ARockIsLively250 Author: Rebecca Stead

Themes: Bullying, Family Life, Friendship, Identity, Moving, Overcoming Fears, School, Self-Awareness/Discovery

Published: 2012, 192 pages

'Sweet' book summary:
Reviewer: Melissa G.

Georges (named after the artist, Georges Seurat) is a seventh grader coping with issues that are relevant to most middle graders. He has recently moved from a house to an apartment, and although it's only a few blocks away, he misses his old house.

On top of that, his dad got fired, his mom is pulling double shifts at work, he's getting teased by some mean boys, and he's not sure where he fits in at school. In spite of those things, Georges seems to be an easy-going, thoughtful kid.

He even goes along with it when his dad gets him involved in a "spy club" with Safer, another boy from their building. As readers follow Georges' experiences, they really get to know him and what he's thinking. They're right there with him as he ignores the bullies, as he observes his old friend Jason who now sits with the cool kids, and as he learns about the map of the human tongue in science class. They hear his thoughts as he wonders if his teachers get it, as he contemplates Safer's Bohemian family, and as he debates how much of his life to reveal to his parents.

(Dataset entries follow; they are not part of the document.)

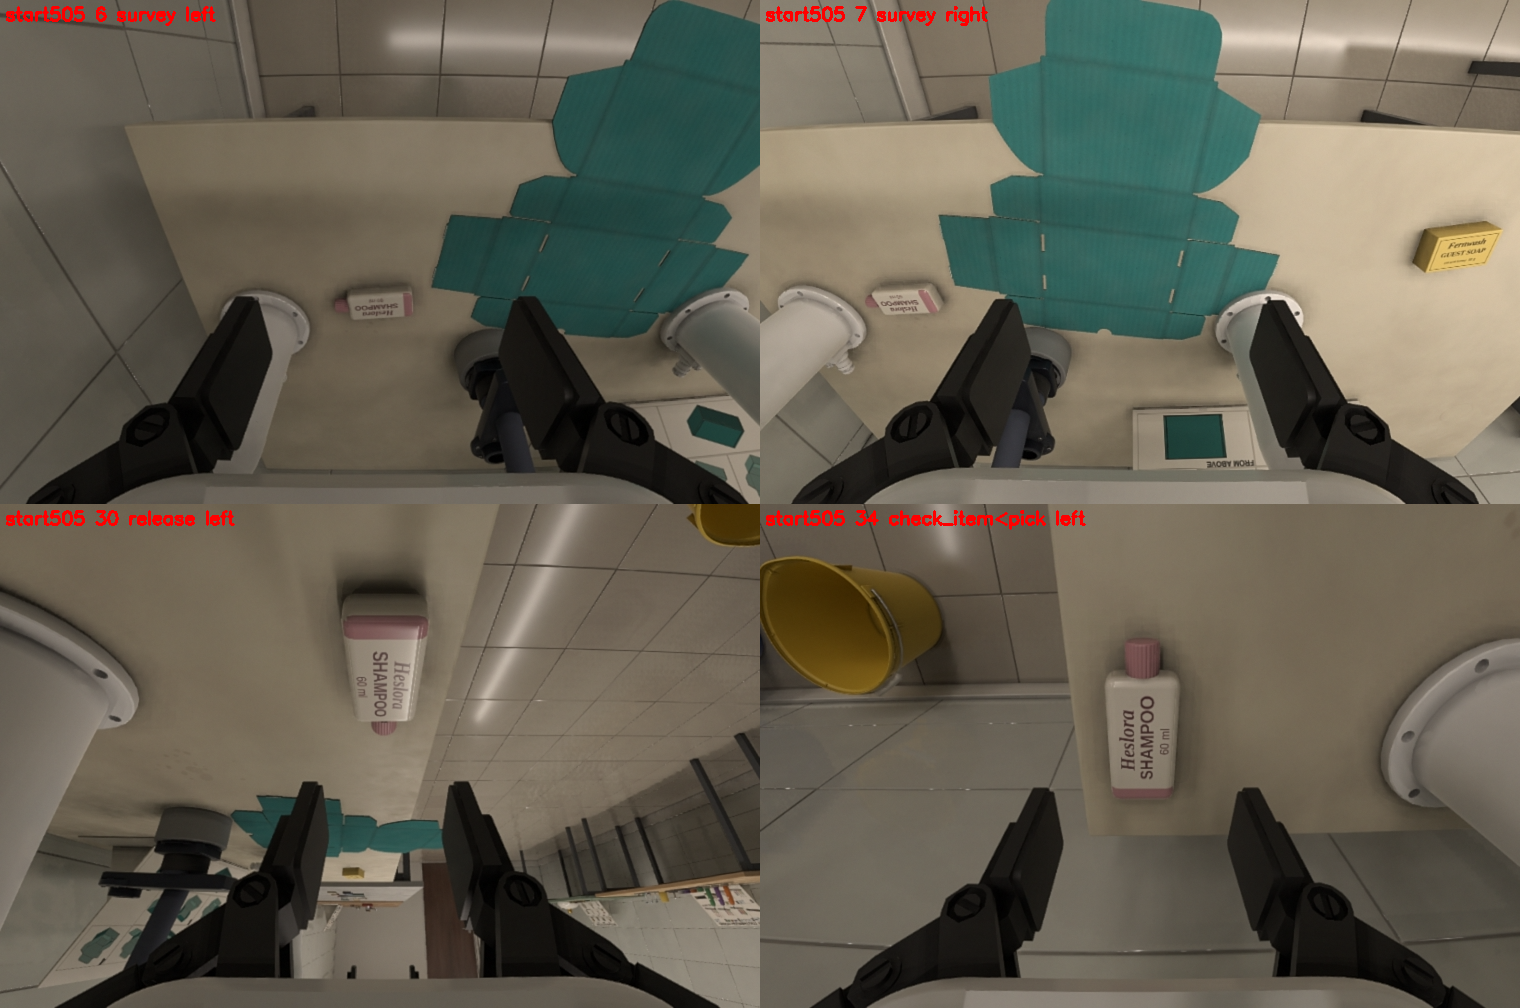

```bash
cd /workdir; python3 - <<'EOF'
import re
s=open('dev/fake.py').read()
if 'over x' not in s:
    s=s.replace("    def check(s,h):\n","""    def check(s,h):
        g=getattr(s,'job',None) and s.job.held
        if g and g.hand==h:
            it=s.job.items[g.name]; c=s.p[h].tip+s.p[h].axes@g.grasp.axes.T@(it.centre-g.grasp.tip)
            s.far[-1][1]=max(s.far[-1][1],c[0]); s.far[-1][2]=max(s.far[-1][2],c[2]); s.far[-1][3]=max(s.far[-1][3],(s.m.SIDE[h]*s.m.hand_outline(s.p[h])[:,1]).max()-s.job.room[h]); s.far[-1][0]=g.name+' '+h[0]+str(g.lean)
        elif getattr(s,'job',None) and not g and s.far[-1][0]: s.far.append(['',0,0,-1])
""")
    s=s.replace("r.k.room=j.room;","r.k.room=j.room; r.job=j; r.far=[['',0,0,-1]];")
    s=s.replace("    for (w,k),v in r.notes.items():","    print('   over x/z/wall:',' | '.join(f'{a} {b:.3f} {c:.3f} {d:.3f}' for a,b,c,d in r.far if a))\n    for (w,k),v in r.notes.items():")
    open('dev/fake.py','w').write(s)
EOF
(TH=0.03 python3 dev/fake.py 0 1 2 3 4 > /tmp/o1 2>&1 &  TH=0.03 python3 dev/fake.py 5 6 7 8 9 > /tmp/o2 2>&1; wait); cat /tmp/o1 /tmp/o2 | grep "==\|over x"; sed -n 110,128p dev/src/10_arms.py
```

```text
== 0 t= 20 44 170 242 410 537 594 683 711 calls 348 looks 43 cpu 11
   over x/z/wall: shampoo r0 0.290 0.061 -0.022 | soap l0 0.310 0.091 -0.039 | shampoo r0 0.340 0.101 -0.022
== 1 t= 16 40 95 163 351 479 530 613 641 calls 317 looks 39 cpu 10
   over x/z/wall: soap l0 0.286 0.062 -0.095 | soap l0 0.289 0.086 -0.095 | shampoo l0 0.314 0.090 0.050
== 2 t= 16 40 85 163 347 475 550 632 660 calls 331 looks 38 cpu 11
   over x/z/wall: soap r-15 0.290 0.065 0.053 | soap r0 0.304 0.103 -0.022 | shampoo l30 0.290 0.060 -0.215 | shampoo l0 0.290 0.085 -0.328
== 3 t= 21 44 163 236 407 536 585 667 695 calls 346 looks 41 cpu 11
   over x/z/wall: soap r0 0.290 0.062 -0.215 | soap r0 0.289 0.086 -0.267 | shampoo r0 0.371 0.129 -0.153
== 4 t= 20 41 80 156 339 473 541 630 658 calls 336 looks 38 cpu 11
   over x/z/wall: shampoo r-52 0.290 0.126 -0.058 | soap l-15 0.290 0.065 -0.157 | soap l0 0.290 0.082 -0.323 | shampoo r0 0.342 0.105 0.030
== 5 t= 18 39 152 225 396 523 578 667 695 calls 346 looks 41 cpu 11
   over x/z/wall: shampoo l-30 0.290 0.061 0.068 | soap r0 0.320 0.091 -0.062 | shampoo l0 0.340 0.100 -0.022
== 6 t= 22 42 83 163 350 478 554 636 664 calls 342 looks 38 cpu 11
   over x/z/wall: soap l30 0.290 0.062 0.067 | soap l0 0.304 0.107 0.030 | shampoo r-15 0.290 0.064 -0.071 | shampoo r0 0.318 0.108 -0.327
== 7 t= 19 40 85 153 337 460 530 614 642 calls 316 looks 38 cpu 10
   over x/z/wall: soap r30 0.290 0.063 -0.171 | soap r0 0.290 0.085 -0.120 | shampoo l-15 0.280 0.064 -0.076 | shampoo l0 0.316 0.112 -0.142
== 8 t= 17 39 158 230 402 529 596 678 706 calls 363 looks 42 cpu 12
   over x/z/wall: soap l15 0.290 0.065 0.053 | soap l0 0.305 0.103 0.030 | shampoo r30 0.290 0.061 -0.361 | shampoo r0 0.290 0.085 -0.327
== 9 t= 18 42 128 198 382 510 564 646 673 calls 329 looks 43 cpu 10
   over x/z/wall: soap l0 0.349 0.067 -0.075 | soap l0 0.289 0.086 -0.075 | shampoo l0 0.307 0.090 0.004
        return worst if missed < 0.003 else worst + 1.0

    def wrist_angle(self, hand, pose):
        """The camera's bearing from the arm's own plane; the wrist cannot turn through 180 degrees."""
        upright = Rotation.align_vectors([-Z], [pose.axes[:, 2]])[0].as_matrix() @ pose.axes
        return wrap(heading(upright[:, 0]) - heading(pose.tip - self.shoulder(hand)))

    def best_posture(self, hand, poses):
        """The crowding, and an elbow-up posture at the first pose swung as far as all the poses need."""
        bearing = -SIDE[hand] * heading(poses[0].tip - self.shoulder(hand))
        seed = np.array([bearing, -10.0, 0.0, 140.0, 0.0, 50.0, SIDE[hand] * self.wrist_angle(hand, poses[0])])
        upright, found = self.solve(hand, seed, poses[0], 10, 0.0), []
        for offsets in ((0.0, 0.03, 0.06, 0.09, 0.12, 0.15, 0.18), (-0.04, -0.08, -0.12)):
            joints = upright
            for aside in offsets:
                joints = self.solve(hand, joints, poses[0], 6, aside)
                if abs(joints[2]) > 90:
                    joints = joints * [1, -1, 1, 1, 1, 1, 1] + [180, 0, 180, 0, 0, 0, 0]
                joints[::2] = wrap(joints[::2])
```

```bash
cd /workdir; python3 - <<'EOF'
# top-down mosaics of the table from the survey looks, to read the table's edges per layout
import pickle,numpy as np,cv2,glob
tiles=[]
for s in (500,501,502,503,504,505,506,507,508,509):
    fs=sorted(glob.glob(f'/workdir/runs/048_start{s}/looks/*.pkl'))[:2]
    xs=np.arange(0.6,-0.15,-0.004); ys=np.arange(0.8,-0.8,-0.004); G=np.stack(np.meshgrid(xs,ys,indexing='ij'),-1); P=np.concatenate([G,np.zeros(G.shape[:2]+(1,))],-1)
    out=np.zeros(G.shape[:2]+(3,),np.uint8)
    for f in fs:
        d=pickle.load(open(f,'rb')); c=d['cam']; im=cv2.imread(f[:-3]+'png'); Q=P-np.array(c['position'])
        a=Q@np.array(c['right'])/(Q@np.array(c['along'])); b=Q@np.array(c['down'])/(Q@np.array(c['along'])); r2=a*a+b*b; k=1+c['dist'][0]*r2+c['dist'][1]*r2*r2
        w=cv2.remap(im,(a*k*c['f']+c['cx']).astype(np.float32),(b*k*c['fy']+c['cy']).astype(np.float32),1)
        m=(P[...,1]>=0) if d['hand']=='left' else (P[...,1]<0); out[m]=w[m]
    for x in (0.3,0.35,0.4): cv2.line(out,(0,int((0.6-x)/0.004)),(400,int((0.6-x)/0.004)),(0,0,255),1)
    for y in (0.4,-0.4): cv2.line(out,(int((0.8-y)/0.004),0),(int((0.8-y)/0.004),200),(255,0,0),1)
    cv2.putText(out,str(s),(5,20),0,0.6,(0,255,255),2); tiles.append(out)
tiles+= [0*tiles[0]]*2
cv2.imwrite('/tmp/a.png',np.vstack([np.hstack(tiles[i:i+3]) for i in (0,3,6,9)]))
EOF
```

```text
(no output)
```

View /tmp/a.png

On some levels, Georges really seems to have it all together. He doesn't get too rattled by the bullies, and he understands that they look for people's weak spots. When he gets to be captain of the Blue Team, in gym class, he even chooses the kids who are normally picked last, a decision that definitely requires some strength of character. When Safer suggests that they break into Mr. X's apartment, as part of a spy mission, Georges refuses, until it means coming to Safer's rescue. And even though he eventually shares his troubles with his dad, he comes up with a creative way to handle his problems on his own.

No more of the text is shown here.